Le véritable mal mauritanien : Le constat sans conséquence

20 April, 2026 - 10:41

Le problème de la Mauritanie n’est ni l’ignorance ni l’absence de diagnostic.
Tout le monde sait.
Le pays dispose de ressources considérables (135 000 ha de potentiel irrigable, 1,8 million de tonnes de ressources halieutiques, 15 milliards de tonnes de fer, 150 millions d’onces d’or, 28 millions de tonnes de cuivre et 6 milliards de tonnes de gypse, ce qui en fait un acteur minier majeur), d’une position géographique stratégique et suscite un intérêt croissant des investisseurs.
Mais tout le monde sait aussi ce qui ne va pas : une pauvreté massive (56%), un chômage persistant (10,37) une santé défaillante et une école en crise.
Depuis des décennies, nous sommes installés dans un paradoxe : celui d’un constat lucide… mais stérile.
On analyse, on commente, mais rien ne change vraiment.
Le problème n’est plus de savoir.
Le problème est de décider.
Car ce qui distingue les pays qui stagnent de ceux qui avancent, ce n’est pas la connaissance, mais la capacité à transformer cette connaissance en décisions cohérentes et durables.
Aujourd’hui, trois verrous bloquent le développement.
        1.  L’illusion de la lutte contre la corruption
Une lutte réelle ne se proclame pas, elle se prouve.
Tant que l’impunité persiste et que des responsables mis en cause continuent d’être promus, le message est clair : la corruption reste tolérée.
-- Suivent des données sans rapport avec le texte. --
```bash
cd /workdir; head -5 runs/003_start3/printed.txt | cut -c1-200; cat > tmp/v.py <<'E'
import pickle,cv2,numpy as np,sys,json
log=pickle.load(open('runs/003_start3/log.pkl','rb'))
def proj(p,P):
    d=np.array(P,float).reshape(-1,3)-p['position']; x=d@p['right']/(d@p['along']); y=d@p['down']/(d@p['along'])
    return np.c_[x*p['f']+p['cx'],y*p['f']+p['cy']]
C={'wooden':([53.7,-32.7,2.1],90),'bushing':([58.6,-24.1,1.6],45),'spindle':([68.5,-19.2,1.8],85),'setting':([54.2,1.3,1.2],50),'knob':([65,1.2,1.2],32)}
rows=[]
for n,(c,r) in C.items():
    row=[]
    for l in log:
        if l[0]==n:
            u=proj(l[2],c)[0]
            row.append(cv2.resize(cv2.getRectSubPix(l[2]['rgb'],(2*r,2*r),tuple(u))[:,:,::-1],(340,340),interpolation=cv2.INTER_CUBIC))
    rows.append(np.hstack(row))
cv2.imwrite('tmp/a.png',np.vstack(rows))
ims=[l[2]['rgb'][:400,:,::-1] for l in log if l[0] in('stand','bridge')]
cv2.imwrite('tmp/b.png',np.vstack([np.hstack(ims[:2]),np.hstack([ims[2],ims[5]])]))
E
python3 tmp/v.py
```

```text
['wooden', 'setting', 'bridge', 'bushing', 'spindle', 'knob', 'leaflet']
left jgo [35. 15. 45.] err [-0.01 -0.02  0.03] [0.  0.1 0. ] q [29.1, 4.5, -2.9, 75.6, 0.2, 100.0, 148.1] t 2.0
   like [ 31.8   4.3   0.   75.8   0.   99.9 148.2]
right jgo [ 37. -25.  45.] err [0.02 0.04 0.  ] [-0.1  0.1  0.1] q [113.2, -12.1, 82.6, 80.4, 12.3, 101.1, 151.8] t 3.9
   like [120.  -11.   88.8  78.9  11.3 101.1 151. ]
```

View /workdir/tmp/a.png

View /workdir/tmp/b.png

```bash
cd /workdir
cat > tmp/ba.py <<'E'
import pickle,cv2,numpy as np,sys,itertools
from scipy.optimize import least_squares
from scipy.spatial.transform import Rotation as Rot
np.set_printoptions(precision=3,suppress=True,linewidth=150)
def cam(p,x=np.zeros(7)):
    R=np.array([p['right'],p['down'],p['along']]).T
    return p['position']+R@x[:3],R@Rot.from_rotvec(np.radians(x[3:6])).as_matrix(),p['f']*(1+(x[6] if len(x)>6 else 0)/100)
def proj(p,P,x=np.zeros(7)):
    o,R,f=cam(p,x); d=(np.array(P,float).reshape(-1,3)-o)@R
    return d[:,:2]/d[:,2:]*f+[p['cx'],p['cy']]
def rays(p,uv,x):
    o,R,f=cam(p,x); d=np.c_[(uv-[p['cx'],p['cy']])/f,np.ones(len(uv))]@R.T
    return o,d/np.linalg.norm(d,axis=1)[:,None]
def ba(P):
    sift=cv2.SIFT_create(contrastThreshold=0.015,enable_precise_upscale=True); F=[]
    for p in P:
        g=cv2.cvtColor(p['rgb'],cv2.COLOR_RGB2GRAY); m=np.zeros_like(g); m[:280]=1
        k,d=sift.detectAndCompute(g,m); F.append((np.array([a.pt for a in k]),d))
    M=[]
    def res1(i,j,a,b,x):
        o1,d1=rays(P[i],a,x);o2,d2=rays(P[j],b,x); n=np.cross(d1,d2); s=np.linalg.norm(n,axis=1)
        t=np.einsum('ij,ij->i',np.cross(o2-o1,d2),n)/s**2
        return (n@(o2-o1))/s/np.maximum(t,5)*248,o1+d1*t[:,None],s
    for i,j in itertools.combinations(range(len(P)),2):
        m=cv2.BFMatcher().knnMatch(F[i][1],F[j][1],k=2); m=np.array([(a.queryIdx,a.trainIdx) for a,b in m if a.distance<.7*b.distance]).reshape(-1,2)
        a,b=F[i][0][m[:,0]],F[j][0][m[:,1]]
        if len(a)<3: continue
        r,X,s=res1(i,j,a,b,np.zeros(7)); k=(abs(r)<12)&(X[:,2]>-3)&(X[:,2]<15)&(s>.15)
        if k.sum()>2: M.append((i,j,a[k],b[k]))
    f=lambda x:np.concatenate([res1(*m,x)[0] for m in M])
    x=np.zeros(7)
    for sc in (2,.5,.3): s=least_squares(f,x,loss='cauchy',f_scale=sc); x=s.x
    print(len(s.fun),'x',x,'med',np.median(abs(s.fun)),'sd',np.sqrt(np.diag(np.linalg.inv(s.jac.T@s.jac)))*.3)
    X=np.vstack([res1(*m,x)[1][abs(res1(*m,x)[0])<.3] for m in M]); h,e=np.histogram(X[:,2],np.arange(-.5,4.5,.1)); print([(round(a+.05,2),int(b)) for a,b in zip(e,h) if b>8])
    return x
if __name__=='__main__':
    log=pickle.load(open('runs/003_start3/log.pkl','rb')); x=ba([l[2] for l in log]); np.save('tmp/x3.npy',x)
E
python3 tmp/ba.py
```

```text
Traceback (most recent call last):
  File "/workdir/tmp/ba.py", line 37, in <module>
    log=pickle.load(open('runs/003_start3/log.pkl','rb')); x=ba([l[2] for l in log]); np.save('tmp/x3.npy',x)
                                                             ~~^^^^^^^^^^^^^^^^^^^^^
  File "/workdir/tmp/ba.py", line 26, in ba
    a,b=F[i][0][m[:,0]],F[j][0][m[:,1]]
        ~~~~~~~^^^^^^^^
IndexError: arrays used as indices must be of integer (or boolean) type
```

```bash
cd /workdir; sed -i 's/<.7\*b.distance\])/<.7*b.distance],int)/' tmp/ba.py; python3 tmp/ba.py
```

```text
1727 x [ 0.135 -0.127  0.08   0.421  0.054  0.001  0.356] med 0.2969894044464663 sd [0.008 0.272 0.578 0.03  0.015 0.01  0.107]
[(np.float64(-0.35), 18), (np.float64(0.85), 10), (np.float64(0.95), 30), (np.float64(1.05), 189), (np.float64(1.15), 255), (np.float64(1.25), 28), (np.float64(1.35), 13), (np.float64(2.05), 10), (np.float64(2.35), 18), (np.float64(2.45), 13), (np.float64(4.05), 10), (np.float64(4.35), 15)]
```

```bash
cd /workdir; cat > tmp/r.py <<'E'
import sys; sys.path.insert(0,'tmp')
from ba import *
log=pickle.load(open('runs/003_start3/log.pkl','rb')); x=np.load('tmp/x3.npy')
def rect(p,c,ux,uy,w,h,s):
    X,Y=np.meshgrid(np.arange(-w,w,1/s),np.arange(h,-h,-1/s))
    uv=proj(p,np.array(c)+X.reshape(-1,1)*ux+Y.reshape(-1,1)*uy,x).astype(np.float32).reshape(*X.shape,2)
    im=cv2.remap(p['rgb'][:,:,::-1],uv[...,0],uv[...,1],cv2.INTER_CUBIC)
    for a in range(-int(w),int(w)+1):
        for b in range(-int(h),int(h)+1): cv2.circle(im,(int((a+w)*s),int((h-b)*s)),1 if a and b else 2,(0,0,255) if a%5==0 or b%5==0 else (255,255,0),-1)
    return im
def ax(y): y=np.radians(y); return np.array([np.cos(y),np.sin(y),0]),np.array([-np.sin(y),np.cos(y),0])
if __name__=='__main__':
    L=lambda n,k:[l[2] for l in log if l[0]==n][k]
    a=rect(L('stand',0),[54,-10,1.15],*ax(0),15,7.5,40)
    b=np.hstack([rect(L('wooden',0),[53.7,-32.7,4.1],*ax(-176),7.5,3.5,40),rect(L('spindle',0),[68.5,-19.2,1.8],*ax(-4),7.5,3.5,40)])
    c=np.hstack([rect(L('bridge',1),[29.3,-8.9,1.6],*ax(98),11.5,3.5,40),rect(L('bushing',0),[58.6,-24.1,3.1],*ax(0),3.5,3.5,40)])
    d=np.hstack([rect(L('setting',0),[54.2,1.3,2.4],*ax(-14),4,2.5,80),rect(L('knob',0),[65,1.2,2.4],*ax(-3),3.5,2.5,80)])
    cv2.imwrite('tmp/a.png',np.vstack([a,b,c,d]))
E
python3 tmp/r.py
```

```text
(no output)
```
Or, aucun développement durable n’est possible dans un tel contexte.
        2.  La mise à l’écart de la compétence
Aucun pays ne s’est développé en marginalisant le mérite.
Lorsque les nominations obéissent à d’autres logiques que la compétence, l’inefficacité devient systémique et compromet l’avenir.
        3.   L’absence de vision
Sans cap clair et stable, l’action publique devient une succession d’initiatives sans continuité.
Les politiques se font et se défont, empêchant toute réforme de s’inscrire dans la durée.
La réalité est simple : ce ne sont ni les ressources ni les idées qui manquent.
Ce qui manque, c’est une décision ferme d’appliquer des règles claires :
tolérance zéro pour la corruption, priorité au mérite, et constance dans l’action.
Sans cela, le développement restera une promesse.